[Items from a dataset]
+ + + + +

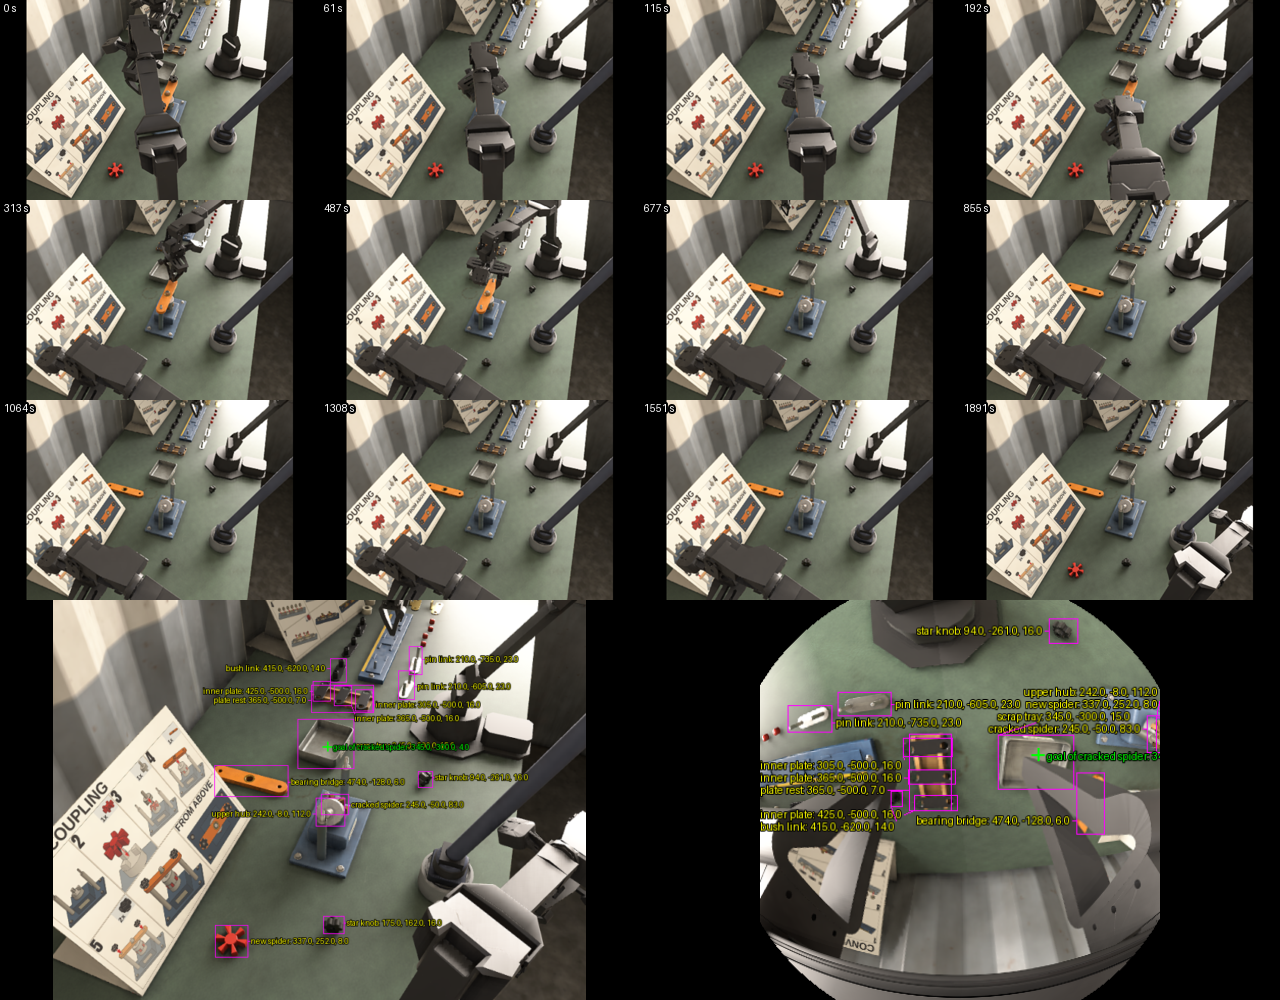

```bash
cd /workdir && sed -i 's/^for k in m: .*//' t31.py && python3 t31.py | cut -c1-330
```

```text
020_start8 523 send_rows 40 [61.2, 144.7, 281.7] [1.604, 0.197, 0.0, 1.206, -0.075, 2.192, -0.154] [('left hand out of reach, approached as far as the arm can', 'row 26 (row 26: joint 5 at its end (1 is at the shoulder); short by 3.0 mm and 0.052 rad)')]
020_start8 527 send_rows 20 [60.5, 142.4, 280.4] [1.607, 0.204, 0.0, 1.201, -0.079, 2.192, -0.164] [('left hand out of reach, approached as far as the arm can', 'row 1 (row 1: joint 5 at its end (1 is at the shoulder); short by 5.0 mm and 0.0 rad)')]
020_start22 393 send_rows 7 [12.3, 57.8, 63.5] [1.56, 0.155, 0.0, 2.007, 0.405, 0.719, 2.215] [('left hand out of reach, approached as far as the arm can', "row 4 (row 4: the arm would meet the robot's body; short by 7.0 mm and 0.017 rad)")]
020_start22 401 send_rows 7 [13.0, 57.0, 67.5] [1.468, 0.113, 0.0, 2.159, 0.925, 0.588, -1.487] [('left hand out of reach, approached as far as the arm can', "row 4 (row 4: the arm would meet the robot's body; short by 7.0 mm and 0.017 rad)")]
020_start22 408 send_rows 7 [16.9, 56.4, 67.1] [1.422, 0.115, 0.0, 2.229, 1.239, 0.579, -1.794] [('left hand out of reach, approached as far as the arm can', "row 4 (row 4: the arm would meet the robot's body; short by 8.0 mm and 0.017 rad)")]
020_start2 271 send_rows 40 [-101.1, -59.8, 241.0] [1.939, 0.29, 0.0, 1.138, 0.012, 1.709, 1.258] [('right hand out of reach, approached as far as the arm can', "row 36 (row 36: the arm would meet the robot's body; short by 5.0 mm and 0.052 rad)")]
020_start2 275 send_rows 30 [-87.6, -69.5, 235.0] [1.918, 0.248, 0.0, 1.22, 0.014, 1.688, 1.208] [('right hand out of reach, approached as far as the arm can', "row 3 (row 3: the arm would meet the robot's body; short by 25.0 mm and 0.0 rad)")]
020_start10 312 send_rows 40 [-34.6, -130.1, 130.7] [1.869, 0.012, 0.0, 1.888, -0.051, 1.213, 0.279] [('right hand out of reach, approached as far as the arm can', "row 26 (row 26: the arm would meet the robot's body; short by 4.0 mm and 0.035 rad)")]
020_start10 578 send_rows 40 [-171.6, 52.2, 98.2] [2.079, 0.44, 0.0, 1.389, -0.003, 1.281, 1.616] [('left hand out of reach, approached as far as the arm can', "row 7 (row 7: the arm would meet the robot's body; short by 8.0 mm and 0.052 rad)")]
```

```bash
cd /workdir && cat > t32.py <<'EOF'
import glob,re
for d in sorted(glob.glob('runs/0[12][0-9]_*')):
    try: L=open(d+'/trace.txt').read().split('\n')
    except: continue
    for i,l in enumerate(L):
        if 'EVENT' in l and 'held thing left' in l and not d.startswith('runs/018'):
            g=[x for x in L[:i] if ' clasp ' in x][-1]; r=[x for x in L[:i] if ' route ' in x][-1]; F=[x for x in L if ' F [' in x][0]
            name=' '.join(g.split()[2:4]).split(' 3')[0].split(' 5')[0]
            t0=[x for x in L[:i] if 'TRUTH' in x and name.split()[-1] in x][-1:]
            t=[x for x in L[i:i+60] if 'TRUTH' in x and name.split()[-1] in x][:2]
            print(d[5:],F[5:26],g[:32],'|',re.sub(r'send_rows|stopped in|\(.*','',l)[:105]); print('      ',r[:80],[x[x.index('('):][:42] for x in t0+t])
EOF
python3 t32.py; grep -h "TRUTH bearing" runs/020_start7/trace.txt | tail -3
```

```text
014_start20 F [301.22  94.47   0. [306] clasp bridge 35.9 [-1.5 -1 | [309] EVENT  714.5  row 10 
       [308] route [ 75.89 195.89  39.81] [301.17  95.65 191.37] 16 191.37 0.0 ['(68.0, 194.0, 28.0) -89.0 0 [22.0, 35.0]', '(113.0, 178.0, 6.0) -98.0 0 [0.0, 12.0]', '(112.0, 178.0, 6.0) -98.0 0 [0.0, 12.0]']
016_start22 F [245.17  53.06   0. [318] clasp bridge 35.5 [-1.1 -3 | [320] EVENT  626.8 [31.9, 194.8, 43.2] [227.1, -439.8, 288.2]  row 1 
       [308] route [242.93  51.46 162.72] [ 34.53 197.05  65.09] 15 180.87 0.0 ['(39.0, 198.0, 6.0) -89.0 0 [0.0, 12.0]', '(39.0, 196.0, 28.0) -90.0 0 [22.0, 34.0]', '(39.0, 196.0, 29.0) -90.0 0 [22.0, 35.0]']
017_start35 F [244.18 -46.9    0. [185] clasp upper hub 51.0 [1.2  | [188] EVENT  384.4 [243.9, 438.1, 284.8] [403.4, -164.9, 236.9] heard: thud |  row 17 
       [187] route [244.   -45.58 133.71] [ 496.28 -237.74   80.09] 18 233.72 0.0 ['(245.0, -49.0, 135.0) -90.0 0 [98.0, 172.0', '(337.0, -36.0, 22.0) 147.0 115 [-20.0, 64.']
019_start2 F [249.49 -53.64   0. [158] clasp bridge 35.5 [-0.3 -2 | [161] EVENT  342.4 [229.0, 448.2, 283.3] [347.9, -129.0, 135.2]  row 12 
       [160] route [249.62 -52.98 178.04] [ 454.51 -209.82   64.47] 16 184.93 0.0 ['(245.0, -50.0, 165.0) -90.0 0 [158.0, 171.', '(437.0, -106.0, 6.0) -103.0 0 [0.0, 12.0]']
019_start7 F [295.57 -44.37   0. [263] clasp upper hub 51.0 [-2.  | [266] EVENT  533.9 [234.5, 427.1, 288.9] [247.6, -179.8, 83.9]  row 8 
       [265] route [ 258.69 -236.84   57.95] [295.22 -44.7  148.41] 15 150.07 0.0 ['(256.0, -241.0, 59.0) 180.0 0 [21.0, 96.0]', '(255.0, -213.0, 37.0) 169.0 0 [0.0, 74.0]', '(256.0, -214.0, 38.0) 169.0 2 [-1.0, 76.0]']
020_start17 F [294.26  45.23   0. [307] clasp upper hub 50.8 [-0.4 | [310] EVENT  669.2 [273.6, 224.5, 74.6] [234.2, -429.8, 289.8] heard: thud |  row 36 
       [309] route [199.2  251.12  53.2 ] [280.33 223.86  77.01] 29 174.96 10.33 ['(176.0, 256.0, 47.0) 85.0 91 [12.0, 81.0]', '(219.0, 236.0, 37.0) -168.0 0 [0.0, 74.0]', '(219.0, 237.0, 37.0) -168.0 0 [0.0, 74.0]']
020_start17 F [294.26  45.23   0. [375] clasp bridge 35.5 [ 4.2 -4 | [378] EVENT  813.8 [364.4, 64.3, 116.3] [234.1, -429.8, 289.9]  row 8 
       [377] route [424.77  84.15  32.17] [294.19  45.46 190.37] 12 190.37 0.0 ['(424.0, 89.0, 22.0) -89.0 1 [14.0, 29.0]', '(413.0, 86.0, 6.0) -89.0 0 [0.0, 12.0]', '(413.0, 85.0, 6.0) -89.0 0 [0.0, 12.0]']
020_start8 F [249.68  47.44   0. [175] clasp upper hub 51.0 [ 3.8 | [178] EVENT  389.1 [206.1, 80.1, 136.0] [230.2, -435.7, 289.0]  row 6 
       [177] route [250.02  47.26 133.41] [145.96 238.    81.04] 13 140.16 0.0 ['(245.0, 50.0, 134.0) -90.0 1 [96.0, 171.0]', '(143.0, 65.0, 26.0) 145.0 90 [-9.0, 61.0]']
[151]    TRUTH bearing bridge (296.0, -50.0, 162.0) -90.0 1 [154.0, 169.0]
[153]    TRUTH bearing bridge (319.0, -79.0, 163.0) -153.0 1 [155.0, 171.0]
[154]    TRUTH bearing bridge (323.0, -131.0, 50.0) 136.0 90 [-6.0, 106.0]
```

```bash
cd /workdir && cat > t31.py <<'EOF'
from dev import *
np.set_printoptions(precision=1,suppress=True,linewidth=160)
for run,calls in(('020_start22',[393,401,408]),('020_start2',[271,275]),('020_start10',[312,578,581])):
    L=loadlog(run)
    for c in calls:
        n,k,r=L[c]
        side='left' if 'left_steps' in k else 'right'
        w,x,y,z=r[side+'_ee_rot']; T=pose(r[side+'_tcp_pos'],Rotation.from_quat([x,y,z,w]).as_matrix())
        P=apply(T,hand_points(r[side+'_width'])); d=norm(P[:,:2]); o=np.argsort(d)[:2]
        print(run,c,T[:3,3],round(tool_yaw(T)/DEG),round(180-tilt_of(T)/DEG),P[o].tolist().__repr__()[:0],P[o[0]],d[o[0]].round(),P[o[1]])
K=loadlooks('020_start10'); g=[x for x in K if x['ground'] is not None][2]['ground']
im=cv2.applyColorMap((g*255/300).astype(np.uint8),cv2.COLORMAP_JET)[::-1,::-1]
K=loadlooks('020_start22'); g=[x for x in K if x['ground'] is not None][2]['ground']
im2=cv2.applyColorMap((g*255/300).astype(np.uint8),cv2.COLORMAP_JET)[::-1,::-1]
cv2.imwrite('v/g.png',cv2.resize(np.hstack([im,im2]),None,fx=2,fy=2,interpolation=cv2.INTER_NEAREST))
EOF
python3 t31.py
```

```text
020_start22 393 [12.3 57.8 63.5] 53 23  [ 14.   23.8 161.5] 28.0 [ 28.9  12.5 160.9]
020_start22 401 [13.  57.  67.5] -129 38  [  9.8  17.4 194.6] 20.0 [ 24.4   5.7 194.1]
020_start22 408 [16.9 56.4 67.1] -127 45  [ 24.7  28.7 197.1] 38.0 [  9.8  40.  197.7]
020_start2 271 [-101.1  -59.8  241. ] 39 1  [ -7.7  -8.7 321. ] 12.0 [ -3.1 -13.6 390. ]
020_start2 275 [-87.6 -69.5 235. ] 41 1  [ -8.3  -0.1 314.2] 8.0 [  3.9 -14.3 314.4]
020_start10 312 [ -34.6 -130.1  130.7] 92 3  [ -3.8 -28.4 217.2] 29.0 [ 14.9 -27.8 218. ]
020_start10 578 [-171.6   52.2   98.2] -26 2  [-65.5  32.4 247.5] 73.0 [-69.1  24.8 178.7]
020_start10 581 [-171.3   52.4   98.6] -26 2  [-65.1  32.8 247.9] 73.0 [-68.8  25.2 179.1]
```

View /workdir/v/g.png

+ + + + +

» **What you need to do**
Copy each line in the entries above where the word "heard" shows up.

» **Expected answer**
017_start35 F [244.18 -46.9    0. [185] clasp upper hub 51.0 [1.2  | [188] EVENT  384.4 [243.9, 438.1, 284.8] [403.4, -164.9, 236.9] heard: thud |  row 17 
020_start17 F [294.26  45.23   0. [307] clasp upper hub 50.8 [-0.4 | [310] EVENT  669.2 [273.6, 224.5, 74.6] [234.2, -429.8, 289.8] heard: thud |  row 36 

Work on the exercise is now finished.